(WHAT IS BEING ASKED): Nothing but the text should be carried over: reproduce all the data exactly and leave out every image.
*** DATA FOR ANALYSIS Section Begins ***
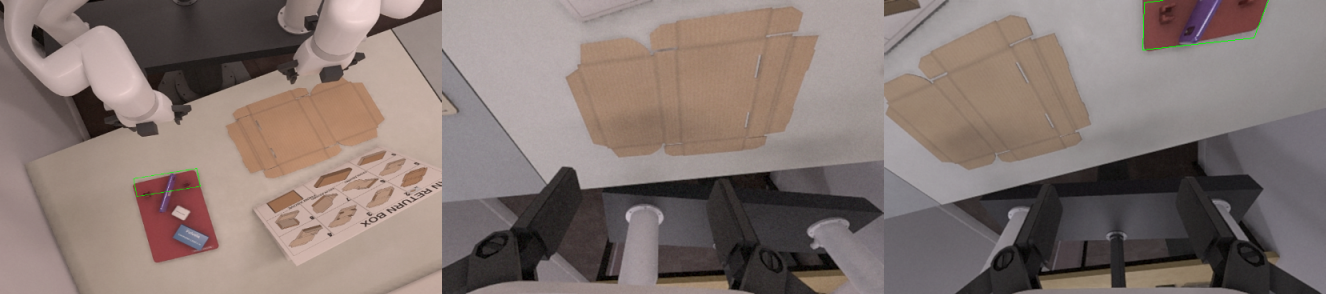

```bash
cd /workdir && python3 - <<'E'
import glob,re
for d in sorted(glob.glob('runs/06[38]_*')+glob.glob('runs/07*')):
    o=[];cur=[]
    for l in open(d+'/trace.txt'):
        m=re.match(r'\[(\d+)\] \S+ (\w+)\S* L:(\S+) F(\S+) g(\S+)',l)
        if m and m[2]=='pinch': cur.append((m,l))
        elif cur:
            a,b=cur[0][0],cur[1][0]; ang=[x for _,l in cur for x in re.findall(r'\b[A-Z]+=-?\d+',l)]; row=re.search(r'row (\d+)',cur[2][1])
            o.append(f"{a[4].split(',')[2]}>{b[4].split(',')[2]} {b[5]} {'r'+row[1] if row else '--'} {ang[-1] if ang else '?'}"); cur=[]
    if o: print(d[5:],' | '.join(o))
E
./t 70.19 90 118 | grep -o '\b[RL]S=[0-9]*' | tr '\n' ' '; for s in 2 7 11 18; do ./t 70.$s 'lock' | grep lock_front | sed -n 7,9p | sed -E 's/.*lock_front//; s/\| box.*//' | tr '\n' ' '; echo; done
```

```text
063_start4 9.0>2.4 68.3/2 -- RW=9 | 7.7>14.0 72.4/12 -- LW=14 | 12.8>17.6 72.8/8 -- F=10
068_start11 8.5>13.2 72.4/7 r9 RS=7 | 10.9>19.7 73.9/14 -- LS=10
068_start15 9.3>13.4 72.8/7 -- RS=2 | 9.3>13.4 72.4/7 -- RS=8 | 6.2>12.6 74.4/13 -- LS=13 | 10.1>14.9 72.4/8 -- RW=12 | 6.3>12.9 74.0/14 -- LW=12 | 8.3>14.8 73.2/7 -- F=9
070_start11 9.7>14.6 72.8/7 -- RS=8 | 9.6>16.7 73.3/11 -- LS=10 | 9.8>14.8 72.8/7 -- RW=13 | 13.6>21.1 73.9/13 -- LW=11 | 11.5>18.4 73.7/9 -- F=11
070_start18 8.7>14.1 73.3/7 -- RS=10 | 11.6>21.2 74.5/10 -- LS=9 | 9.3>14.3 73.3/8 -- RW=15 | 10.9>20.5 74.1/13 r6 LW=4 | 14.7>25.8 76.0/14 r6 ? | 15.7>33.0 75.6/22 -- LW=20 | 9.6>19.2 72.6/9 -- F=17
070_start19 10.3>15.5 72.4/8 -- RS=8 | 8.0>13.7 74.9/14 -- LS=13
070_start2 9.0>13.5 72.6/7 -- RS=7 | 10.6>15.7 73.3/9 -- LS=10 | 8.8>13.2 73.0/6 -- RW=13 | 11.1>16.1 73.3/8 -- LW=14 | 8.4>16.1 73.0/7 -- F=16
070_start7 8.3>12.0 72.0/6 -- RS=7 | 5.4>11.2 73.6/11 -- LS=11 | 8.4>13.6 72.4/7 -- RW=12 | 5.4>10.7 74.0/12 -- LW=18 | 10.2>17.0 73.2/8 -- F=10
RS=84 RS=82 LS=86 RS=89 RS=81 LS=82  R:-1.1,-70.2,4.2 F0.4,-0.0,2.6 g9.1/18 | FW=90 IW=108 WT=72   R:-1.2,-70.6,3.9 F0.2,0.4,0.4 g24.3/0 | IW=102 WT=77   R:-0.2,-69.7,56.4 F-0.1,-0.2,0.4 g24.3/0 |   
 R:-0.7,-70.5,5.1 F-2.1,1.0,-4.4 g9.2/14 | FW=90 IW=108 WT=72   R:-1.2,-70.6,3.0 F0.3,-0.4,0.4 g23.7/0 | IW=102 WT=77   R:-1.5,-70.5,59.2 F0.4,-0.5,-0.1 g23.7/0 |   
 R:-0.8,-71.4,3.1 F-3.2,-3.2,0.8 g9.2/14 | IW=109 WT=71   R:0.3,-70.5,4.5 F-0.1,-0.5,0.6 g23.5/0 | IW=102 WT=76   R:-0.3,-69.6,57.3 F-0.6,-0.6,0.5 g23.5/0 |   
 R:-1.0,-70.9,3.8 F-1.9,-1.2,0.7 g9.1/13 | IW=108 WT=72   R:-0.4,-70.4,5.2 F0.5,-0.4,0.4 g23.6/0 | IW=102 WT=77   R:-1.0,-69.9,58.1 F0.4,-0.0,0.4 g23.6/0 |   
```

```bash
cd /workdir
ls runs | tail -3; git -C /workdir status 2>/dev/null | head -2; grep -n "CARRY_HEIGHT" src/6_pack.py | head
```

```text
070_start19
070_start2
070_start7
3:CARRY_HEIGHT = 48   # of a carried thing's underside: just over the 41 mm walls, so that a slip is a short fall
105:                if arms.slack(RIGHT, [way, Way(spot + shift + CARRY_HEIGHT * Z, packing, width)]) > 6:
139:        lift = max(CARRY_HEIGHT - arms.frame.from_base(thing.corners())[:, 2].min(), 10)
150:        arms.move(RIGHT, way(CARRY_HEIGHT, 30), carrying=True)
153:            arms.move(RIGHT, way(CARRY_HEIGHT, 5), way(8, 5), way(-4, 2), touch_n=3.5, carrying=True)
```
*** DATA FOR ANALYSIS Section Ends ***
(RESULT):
```bash
cd /workdir && python3 - <<'E'
import glob,re
for d in sorted(glob.glob('runs/06[38]_*')+glob.glob('runs/07*')):
    o=[];cur=[]
    for l in open(d+'/trace.txt'):
        m=re.match(r'\[(\d+)\] \S+ (\w+)\S* L:(\S+) F(\S+) g(\S+)',l)
        if m and m[2]=='pinch': cur.append((m,l))
        elif cur:
            a,b=cur[0][0],cur[1][0]; ang=[x for _,l in cur for x in re.findall(r'\b[A-Z]+=-?\d+',l)]; row=re.search(r'row (\d+)',cur[2][1])
            o.append(f"{a[4].split(',')[2]}>{b[4].split(',')[2]} {b[5]} {'r'+row[1] if row else '--'} {ang[-1] if ang else '?'}"); cur=[]
    if o: print(d[5:],' | '.join(o))
E
./t 70.19 90 118 | grep -o '\b[RL]S=[0-9]*' | tr '\n' ' '; for s in 2 7 11 18; do ./t 70.$s 'lock' | grep lock_front | sed -n 7,9p | sed -E 's/.*lock_front//; s/\| box.*//' | tr '\n' ' '; echo; done
```

```text
063_start4 9.0>2.4 68.3/2 -- RW=9 | 7.7>14.0 72.4/12 -- LW=14 | 12.8>17.6 72.8/8 -- F=10
068_start11 8.5>13.2 72.4/7 r9 RS=7 | 10.9>19.7 73.9/14 -- LS=10
068_start15 9.3>13.4 72.8/7 -- RS=2 | 9.3>13.4 72.4/7 -- RS=8 | 6.2>12.6 74.4/13 -- LS=13 | 10.1>14.9 72.4/8 -- RW=12 | 6.3>12.9 74.0/14 -- LW=12 | 8.3>14.8 73.2/7 -- F=9
070_start11 9.7>14.6 72.8/7 -- RS=8 | 9.6>16.7 73.3/11 -- LS=10 | 9.8>14.8 72.8/7 -- RW=13 | 13.6>21.1 73.9/13 -- LW=11 | 11.5>18.4 73.7/9 -- F=11
070_start18 8.7>14.1 73.3/7 -- RS=10 | 11.6>21.2 74.5/10 -- LS=9 | 9.3>14.3 73.3/8 -- RW=15 | 10.9>20.5 74.1/13 r6 LW=4 | 14.7>25.8 76.0/14 r6 ? | 15.7>33.0 75.6/22 -- LW=20 | 9.6>19.2 72.6/9 -- F=17
070_start19 10.3>15.5 72.4/8 -- RS=8 | 8.0>13.7 74.9/14 -- LS=13
070_start2 9.0>13.5 72.6/7 -- RS=7 | 10.6>15.7 73.3/9 -- LS=10 | 8.8>13.2 73.0/6 -- RW=13 | 11.1>16.1 73.3/8 -- LW=14 | 8.4>16.1 73.0/7 -- F=16
070_start7 8.3>12.0 72.0/6 -- RS=7 | 5.4>11.2 73.6/11 -- LS=11 | 8.4>13.6 72.4/7 -- RW=12 | 5.4>10.7 74.0/12 -- LW=18 | 10.2>17.0 73.2/8 -- F=10
RS=84 RS=82 LS=86 RS=89 RS=81 LS=82  R:-1.1,-70.2,4.2 F0.4,-0.0,2.6 g9.1/18 | FW=90 IW=108 WT=72   R:-1.2,-70.6,3.9 F0.2,0.4,0.4 g24.3/0 | IW=102 WT=77   R:-0.2,-69.7,56.4 F-0.1,-0.2,0.4 g24.3/0 |   
 R:-0.7,-70.5,5.1 F-2.1,1.0,-4.4 g9.2/14 | FW=90 IW=108 WT=72   R:-1.2,-70.6,3.0 F0.3,-0.4,0.4 g23.7/0 | IW=102 WT=77   R:-1.5,-70.5,59.2 F0.4,-0.5,-0.1 g23.7/0 |   
 R:-0.8,-71.4,3.1 F-3.2,-3.2,0.8 g9.2/14 | IW=109 WT=71   R:0.3,-70.5,4.5 F-0.1,-0.5,0.6 g23.5/0 | IW=102 WT=76   R:-0.3,-69.6,57.3 F-0.6,-0.6,0.5 g23.5/0 |   
 R:-1.0,-70.9,3.8 F-1.9,-1.2,0.7 g9.1/13 | IW=108 WT=72   R:-0.4,-70.4,5.2 F0.5,-0.4,0.4 g23.6/0 | IW=102 WT=77   R:-1.0,-69.9,58.1 F0.4,-0.0,0.4 g23.6/0 |   
```

```bash
cd /workdir
ls runs | tail -3; git -C /workdir status 2>/dev/null | head -2; grep -n "CARRY_HEIGHT" src/6_pack.py | head
```

```text
070_start19
070_start2
070_start7
3:CARRY_HEIGHT = 48   # of a carried thing's underside: just over the 41 mm walls, so that a slip is a short fall
105:                if arms.slack(RIGHT, [way, Way(spot + shift + CARRY_HEIGHT * Z, packing, width)]) > 6:
139:        lift = max(CARRY_HEIGHT - arms.frame.from_base(thing.corners())[:, 2].min(), 10)
150:        arms.move(RIGHT, way(CARRY_HEIGHT, 30), carrying=True)
153:            arms.move(RIGHT, way(CARRY_HEIGHT, 5), way(8, 5), way(-4, 2), touch_n=3.5, carrying=True)
```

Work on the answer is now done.